En véritable musicien du sarment, Hubert Weber compose ses propres vins en s’inspirant de la musique classique. «Je ne peux pas concevoir un vin sans écouter de musique. Comme par exemple celle de Smetana pour l’élaboration du vin phare de Weinert, composé de trois cépages, à 40% de cabernet, 40% de malbec et 20% de merlot. Ma mère écoutait ce musicien quand j’étais petit.» Il s’inspire aussi du Concerto pour piano de Tchaïkovski pour travailler le cabernet sauvignon et des Quatre saisons de Vivaldi pour composer le carascal, ce vin qui assure la moitié des revenus de la cave. Mais Hubert Weber n’est pas qu’un mélomane averti, il est lui aussi un artiste qui élabore ses propres compositions hors de la cave pour laquelle il travaille. «Des vins d’auteurs. J’aime chercher, aller voir ailleurs», explique-t-il en débouchant une bouteille qui s’avérera être un enchantement pour le palais.

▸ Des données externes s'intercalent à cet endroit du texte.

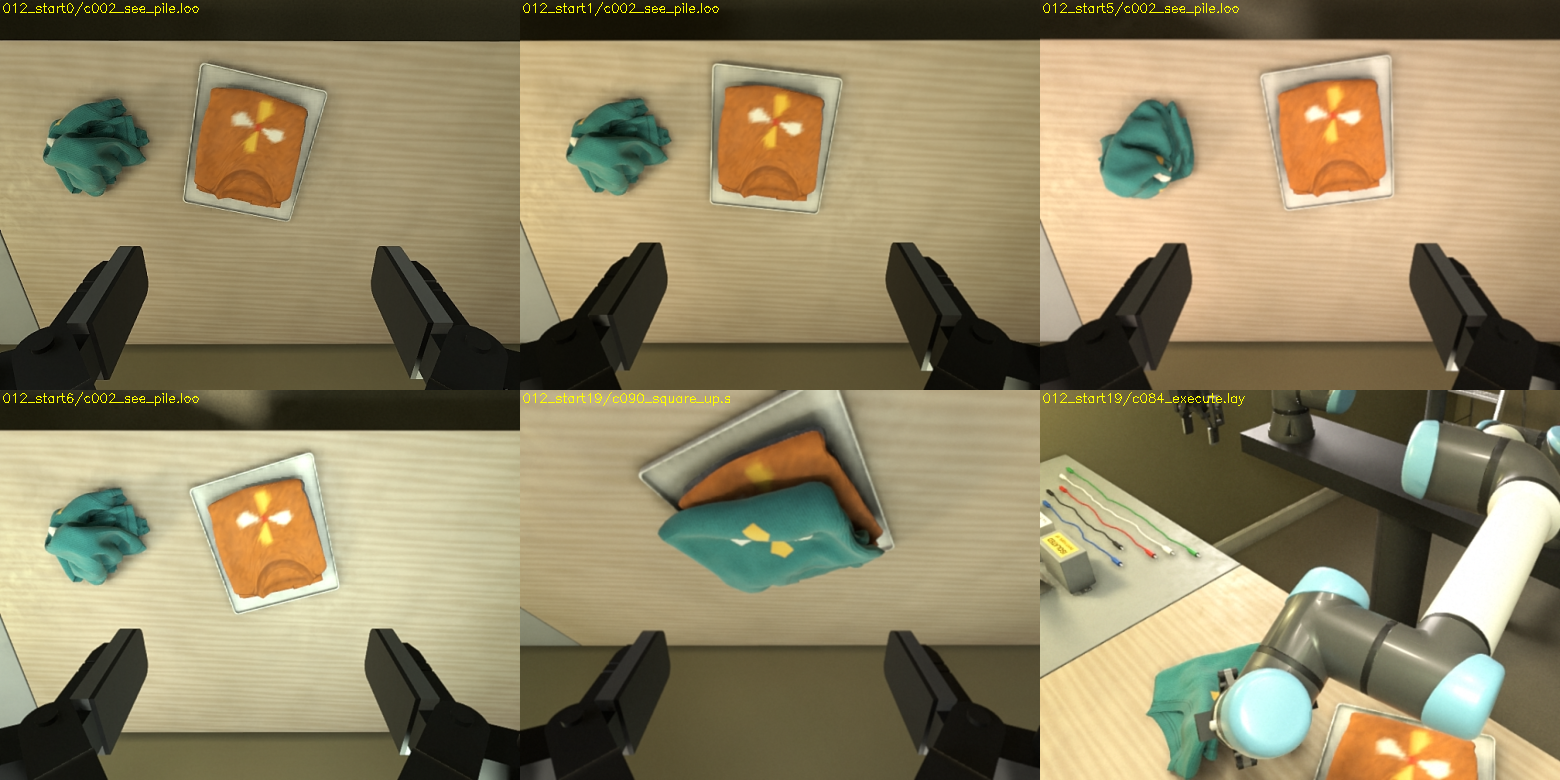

Le tonneau de tous les records

 


Hubert Weber aime être dans sa cave, un bâtiment peu commun à Mendoza où la tendance est plutôt à l’hypermodernisme et à la rationalisation à outrance. Une cave pleine d’histoire, à l’image des tonneaux qu’elle contient. «Nous sommes la seule cave du pays à laisser le vin s’affiner en tonneaux, certains pendant plus de dix ans. Comme ce malbec», indique fièrement Hubert Weber devant un fût d’une contenance de 40 000 litres, dont il n’existe que six exemplaires dans le monde. Weinert est une cave spéciale, en ce sens qu’elle ne possède pas de vignes. «C’est moi qui fais mes courses, souligne Hubert Weber. Nous avons nos fournisseurs privilégiés certes, mais ça me laisse toute liberté de choix pour mes compositions.» Des compositions inspirées par le généreux soleil de Mendoza et par les plus grands musiciens de l’histoire.

Pierre Bratschi

Terre&Nature, le 19 janvier 2012

 

 

bonasavoir.png

Le succès mondial de la cave Weinert

Autrefois entrepreneur dans les transports internationaux, le Brésilien d’origine allemande Carlos Weinert est tombé amoureux de la région de Mendoza.
Il achète alors une cave abandonnée au pied des Andes, dont le style néo- classique rappelle une cathédrale. Première «nouvelle» cave argentine, elle est la dernière à produire du vin dans la tradition argentine où la fermentation se fait dans des fûts en béton et le vieillissement dans des fûts de chêne. La cave Weinert produit 650 000 bouteilles par an dont les 80% partent pour l’exportation. Les vins de Weinert peuvent se trouver en Suisse. Comme la plupart des vins argentins haut de gamme, ils ont un rapport qualité-prix très avantageux. Une bouteille de Weinert se vend à peu près 20 francs et les grands millésimes se situent autour des 70 francs. Les premiers clients de Weinert, comme pour les autres caves argentines d’ailleurs, sont les Etats-Unis, le Canada et le Royaume-Uni.